Marlene, conservando su mito, lo trascendía. Cada gesto, cada forma de sonreír, de dirigirse al público cortando por un momento la canción, eran de una sabiduría suprema, que ya no era de von Sternberg. … La grandeza actual provenía realmente de algún otro lugar que yo no llegaba a aprehender.
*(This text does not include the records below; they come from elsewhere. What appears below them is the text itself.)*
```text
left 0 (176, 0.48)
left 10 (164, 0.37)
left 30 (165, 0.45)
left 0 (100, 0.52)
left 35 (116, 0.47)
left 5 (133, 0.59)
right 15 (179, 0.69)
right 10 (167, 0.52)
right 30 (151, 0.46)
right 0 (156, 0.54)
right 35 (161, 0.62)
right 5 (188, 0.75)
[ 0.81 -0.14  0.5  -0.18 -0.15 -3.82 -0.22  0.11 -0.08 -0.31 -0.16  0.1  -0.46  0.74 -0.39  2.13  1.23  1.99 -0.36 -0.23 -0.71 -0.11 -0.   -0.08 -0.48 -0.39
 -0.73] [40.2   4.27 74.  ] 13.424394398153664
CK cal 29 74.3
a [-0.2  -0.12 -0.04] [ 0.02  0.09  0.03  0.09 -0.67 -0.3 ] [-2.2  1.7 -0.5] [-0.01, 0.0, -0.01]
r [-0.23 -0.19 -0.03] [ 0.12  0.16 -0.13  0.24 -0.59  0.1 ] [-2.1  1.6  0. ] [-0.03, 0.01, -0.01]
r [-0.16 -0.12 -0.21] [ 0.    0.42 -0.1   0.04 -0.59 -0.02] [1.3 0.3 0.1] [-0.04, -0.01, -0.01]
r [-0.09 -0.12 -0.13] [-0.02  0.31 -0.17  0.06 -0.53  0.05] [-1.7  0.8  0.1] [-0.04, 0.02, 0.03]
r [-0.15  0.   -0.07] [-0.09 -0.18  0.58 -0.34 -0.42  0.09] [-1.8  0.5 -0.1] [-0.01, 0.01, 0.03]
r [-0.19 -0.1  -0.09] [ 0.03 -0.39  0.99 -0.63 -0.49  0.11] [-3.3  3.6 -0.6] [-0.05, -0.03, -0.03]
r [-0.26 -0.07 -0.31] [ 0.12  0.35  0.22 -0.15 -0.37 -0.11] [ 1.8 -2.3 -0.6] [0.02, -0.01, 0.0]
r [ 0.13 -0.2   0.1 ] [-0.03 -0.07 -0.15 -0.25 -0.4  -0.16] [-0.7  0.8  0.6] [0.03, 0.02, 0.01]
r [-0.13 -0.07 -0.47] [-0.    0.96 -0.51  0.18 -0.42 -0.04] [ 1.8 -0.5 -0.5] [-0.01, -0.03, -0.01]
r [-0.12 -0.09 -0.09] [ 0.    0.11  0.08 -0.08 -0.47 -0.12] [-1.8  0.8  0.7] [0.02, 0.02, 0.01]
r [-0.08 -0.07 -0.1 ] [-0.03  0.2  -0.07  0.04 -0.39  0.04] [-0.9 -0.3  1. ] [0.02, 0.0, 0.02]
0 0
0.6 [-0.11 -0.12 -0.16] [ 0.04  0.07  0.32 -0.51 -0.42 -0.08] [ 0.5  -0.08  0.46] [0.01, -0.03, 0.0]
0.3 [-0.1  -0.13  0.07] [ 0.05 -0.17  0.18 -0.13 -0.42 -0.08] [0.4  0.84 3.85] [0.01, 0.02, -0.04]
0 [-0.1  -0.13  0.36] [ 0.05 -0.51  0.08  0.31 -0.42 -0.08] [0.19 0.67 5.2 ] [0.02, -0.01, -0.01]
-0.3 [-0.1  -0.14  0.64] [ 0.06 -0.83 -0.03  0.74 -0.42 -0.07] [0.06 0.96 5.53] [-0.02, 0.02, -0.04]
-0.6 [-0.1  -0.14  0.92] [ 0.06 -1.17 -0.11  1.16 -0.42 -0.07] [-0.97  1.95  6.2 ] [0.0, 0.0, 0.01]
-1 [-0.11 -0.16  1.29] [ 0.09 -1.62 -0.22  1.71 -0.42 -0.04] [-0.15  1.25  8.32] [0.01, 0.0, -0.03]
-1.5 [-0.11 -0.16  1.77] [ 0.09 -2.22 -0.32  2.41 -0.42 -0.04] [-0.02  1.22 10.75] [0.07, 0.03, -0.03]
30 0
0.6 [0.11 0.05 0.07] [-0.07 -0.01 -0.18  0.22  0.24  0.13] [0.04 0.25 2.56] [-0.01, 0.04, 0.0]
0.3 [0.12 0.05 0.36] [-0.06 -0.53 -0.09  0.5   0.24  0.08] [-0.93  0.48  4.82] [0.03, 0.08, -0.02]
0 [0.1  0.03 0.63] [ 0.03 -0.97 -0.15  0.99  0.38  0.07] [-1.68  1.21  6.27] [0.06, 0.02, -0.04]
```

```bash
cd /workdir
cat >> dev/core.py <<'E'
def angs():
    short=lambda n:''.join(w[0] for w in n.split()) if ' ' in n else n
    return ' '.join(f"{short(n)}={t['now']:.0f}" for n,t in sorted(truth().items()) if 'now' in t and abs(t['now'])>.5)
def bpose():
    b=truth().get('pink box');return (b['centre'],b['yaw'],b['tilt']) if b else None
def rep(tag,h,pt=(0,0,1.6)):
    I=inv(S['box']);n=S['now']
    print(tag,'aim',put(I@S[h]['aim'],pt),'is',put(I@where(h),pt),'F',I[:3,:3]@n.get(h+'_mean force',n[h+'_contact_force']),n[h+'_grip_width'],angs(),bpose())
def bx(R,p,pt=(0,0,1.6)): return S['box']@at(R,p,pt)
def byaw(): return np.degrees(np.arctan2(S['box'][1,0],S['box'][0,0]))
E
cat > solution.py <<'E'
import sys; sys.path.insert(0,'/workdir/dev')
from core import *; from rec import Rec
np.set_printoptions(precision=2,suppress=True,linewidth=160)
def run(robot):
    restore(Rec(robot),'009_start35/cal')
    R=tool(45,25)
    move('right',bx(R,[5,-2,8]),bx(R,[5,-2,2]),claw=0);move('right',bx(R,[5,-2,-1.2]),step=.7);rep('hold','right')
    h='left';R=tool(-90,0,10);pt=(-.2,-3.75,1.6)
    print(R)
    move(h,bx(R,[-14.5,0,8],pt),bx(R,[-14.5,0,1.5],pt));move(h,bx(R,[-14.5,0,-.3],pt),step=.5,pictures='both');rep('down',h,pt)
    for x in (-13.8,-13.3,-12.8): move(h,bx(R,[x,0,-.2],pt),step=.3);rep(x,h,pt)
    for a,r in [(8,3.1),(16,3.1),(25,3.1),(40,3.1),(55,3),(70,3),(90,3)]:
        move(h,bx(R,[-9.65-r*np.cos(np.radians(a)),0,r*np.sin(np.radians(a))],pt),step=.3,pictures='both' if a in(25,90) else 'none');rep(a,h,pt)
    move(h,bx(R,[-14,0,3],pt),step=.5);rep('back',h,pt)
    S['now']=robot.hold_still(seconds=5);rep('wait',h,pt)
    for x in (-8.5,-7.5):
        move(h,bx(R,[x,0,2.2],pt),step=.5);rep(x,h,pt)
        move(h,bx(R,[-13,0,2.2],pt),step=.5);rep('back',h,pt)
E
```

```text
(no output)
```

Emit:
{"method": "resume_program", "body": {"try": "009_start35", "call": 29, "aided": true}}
Hasta que la esposa de uno de los actores dijo:
     “—El espectáculo es ella misma.”

Y en 1979, cuando, doce años antes de su muerte, publicó sus memorias sobriamente tituladas My Life Story, una gran parte de sus recientes fans, que por los “cronistas de la estrellas” le sabían chismes de su bisexualidad, de sus habilidades culinarias (“la mejor freidora de huevos”, según Ernest Hemingway) y de su salaz chismografía en las parties de Billy Wilder (“Cuenta de cuando te cogiste a Greta”, le decía el feroz realizador de Sunset Boulevard y de Fedora), supieron ahora lo que sabíamos ya los cinéfilos de anteriores generaciones: que en los primeros años cuarenta el gobierno nazi, quizá el mismo führer, la invitó a retornar a Alemania para ser la suprema diosa del cine alemán; y que ella respondió enrolándose en las filas de los Aliados como entertainer para los soldados americanos enviados a los frentes de guerra de Europa.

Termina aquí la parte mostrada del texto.